There are over 80,000 people in custody in the UK right now. We want them to come out to lead law-abiding, productive lives but we are not prepared to give them the tools or the opportunities to take that second chance and make it work.
Of course we should punish people who break the law – how else do we hold society together and keep people safe? But there has to be a balance between retribution and rehabilitation. We have been tough on crime, but not on the causes of crime.

Most prisoners cannot read, let alone write. If you can’t write a CV, fill in a form, write a simple letter, even read a court summons when you’re in trouble, you can’t function as a law-abiding member of society.
Two simple reforms would transform the life opportunities of ex-offenders overnight.

Firstly, no prisoner should leave prison until they can read and write to GCSE grade C. Prison is an opportunity to fix things that went wrong earlier in life, so they don’t blot the rest of our lives. That would mean some people staying in prison longer and some getting out halfway through their sentence, as almost everyone does now without doing anything to earn it.
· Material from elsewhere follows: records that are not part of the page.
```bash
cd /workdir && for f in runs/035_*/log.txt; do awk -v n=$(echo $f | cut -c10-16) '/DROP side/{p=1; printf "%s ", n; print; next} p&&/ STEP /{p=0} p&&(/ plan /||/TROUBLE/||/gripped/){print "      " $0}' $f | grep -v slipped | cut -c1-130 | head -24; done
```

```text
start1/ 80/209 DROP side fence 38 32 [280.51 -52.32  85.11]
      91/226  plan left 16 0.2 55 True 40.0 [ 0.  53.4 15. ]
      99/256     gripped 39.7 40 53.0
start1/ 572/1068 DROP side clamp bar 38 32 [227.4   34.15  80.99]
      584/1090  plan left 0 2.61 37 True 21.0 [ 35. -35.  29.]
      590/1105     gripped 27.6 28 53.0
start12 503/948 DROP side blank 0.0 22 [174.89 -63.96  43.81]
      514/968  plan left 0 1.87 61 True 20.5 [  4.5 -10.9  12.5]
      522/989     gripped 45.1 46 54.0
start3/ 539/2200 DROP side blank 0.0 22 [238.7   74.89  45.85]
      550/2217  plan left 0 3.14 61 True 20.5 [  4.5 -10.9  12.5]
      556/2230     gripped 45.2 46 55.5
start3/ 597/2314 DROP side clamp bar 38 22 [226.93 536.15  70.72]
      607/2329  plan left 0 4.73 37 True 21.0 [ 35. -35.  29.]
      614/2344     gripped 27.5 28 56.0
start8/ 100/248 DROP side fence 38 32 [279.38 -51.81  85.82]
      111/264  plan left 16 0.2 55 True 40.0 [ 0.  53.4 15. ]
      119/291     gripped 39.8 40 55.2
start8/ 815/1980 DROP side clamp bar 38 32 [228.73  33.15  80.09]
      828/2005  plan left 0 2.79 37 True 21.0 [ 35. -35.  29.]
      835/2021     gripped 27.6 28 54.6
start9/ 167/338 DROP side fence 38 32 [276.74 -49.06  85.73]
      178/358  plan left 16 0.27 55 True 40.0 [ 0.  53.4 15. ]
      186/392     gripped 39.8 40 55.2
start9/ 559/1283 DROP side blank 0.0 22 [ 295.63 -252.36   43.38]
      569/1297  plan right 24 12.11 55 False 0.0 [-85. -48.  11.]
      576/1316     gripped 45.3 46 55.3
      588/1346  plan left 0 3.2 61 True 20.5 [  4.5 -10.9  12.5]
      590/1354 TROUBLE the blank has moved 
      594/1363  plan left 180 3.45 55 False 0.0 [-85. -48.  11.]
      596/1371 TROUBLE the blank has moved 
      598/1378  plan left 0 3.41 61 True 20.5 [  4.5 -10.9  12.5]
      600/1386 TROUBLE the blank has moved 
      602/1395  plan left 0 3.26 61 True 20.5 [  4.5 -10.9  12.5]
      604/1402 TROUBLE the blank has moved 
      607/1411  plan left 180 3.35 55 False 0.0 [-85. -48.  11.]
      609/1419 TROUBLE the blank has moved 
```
Secondly, ex-offenders should be given the chance to re-earn their good name. For me, the big thing wasn’t the prison time. It was the stain on my character. I now have a criminal record. And like anyone who has been sentenced just once to four years or more, I’ll have to disclose that to anyone who asks for the rest of my life, while someone who has been in and out of prison on a dozen short sentences for burglary or bag snatching will get to wipe the slate clean even though they are the repeat offender.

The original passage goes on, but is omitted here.